Dimethandrolone buciclate

Clinical data
- Other names: CDB-4386A; 7α,11β-Dimethyl-19-nortestosterone 17β-buciclate
- Routes of administration: Intramuscular injection
- Drug class: Androgen; Anabolic steroid; Androgen ester; Progestogen

Identifiers
- IUPAC name (1S,2R,9R,10R,11S,14S,15S,17S)-9,15,17-Trimethyl-5-oxotetracyclo[8.7.0.0^{2,7}.0^{11,15}]heptadec-6-en-14-yl 4-butylcyclohexane-1-carboxylate;
- CAS Number: 226066-59-7;
- PubChem CID: 18444215;
- ChemSpider: 129562401;
- CompTox Dashboard (EPA): DTXSID401336945 ;

Chemical and physical data
- Formula: C_{31}H_{48}O_{3}
- Molar mass: 468.722 g·mol^{−1}
- 3D model (JSmol): Interactive image;
- SMILES [H][C@]12CCC(=O)C=C1C[C@@H](C)[C@H]1[C@@H]3CC[C@H](OC(=O)C4CCC(CCCC)CC4)[C@@]3(C)C[C@H](C)[C@H]21;
- InChI InChI=1S/C31H48O3/c1-5-6-7-21-8-10-22(11-9-21)30(33)34-27-15-14-26-29-19(2)16-23-17-24(32)12-13-25(23)28(29)20(3)18-31(26,27)4/h17,19-22,25-29H,5-16,18H2,1-4H3/t19-,20+,21?,22?,25?,26+,27+,28-,29+,31?/m1/s1; Key:SQABEAOHFNPHNY-QFAUYDRKSA-N;

= Dimethandrolone buciclate =

Chemical compound

Dimethandrolone buciclate (developmental code name CDB-4386A), or dimethandrolone bucyclate, also known as 7α,11β-dimethyl-19-nortestosterone 17β-buciclate, is a synthetic anabolic–androgenic steroid (AAS) and a derivative of nandrolone (19-nortestosterone) which was developed by the Contraceptive Development Branch (CDB) of the National Institute of Child Health and Human Development (NICHD) and has not been marketed at this time.

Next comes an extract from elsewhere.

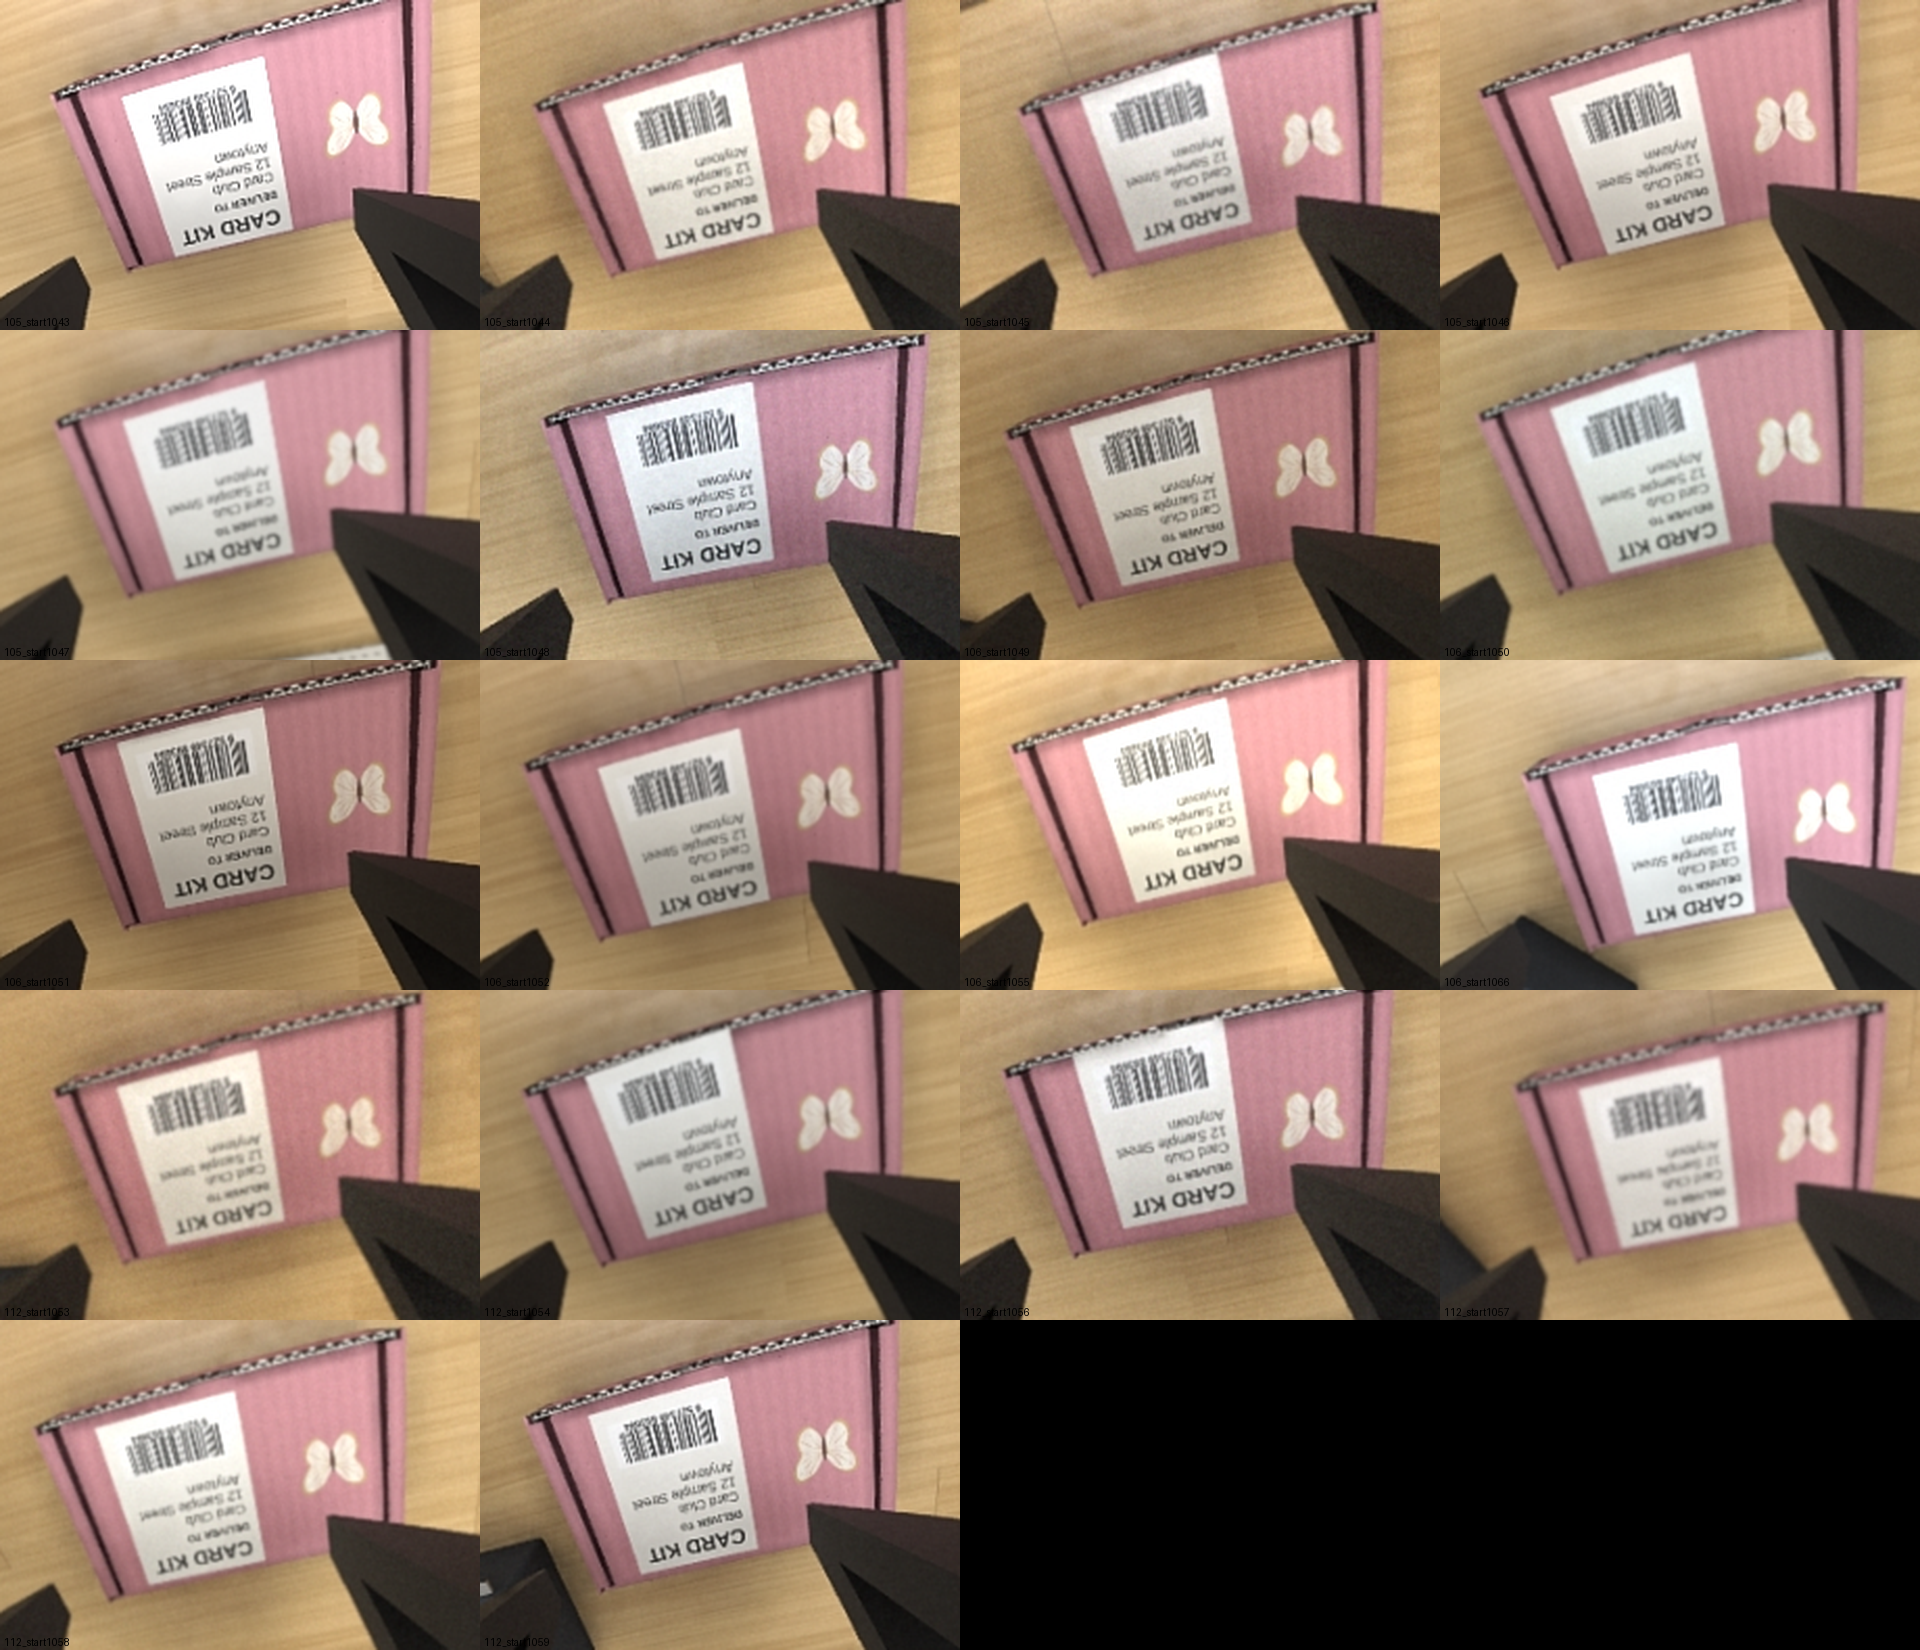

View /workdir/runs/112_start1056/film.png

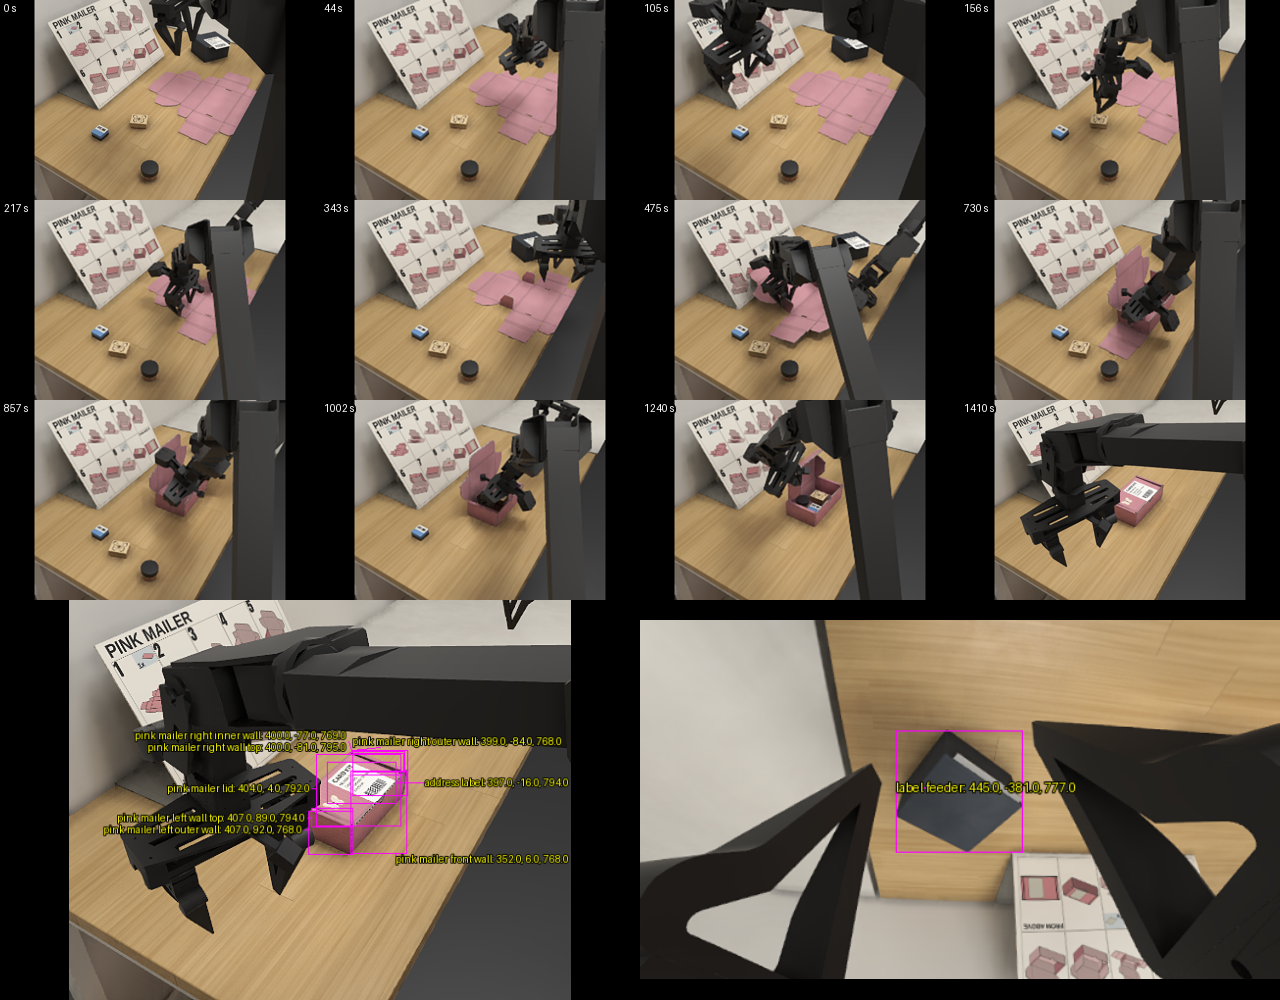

It is an androgen ester – specifically, the C17β buciclate (4-butylcyclohexane-1-carboxylate) ester of dimethandrolone, (7α,11β-dimethyl-19-nortestosterone) – and acts as a prodrug of dimethandrolone in the body. Dimethandrolone buciclate is or was under investigation as a potential male contraceptive.